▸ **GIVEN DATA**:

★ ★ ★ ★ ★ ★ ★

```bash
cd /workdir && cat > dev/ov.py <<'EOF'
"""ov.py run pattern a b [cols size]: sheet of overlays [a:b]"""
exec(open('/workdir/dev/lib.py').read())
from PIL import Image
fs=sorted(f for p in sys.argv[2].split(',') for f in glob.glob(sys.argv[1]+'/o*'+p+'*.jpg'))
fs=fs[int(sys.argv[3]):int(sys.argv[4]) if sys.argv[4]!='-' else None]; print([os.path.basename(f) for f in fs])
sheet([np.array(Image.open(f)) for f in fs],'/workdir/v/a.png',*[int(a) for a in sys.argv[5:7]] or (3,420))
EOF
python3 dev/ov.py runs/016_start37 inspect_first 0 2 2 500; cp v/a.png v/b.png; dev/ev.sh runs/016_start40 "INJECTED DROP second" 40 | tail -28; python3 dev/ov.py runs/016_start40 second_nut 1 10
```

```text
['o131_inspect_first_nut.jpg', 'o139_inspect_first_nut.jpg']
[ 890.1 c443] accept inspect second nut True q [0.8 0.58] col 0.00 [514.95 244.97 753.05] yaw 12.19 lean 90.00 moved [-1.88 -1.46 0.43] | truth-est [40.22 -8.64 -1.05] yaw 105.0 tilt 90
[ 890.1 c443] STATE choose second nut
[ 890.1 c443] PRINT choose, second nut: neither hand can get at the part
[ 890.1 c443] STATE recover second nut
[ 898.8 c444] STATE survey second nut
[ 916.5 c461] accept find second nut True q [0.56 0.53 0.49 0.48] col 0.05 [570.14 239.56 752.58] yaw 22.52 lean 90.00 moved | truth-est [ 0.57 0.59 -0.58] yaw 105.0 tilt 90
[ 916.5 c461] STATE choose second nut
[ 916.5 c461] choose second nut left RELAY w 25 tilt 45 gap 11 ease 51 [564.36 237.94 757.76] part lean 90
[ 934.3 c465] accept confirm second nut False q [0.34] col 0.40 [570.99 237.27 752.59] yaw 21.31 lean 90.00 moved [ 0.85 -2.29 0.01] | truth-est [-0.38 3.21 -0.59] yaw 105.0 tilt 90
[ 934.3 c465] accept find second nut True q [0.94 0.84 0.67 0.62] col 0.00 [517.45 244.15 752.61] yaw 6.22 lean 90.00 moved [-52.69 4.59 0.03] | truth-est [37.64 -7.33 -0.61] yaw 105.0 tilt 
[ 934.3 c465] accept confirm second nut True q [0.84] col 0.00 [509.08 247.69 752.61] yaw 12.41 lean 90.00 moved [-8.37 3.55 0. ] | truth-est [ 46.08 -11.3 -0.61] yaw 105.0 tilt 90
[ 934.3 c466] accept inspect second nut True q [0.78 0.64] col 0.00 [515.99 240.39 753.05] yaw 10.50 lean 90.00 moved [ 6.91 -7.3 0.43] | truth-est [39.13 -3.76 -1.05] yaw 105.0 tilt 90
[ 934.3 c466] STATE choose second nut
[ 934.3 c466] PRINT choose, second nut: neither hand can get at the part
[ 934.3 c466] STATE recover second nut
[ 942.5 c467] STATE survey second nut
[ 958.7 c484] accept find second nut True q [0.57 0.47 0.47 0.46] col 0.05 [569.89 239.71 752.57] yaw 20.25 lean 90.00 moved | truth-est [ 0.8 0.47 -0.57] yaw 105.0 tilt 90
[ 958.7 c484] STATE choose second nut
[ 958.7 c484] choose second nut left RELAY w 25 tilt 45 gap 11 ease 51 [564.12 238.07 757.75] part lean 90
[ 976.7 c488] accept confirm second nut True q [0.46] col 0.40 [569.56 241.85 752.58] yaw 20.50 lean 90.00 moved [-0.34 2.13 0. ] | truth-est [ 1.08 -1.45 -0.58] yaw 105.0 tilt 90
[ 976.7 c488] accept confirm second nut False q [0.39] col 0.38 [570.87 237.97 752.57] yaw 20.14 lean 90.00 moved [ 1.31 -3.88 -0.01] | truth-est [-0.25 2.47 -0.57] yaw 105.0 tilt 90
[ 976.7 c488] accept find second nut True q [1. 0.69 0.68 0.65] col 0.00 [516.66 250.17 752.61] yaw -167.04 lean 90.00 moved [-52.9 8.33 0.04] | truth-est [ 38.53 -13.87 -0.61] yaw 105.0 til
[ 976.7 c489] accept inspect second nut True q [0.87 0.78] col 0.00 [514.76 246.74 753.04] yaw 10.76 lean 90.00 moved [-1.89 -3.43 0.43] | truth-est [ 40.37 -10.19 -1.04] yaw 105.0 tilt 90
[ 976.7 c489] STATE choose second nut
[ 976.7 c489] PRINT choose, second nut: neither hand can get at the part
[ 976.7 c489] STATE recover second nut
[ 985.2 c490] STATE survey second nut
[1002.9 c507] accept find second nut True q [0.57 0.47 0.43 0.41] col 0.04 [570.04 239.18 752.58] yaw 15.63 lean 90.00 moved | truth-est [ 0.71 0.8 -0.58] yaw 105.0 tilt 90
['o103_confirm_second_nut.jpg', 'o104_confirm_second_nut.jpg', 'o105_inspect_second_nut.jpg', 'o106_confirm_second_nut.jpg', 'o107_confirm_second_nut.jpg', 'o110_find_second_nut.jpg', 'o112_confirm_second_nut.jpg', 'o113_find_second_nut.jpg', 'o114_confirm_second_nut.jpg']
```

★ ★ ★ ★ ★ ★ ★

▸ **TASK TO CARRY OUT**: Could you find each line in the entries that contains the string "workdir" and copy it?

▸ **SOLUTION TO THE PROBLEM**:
cd /workdir && cat > dev/ov.py <<'EOF'
exec(open('/workdir/dev/lib.py').read())
sheet([np.array(Image.open(f)) for f in fs],'/workdir/v/a.png',*[int(a) for a in sys.argv[5:7]] or (3,420))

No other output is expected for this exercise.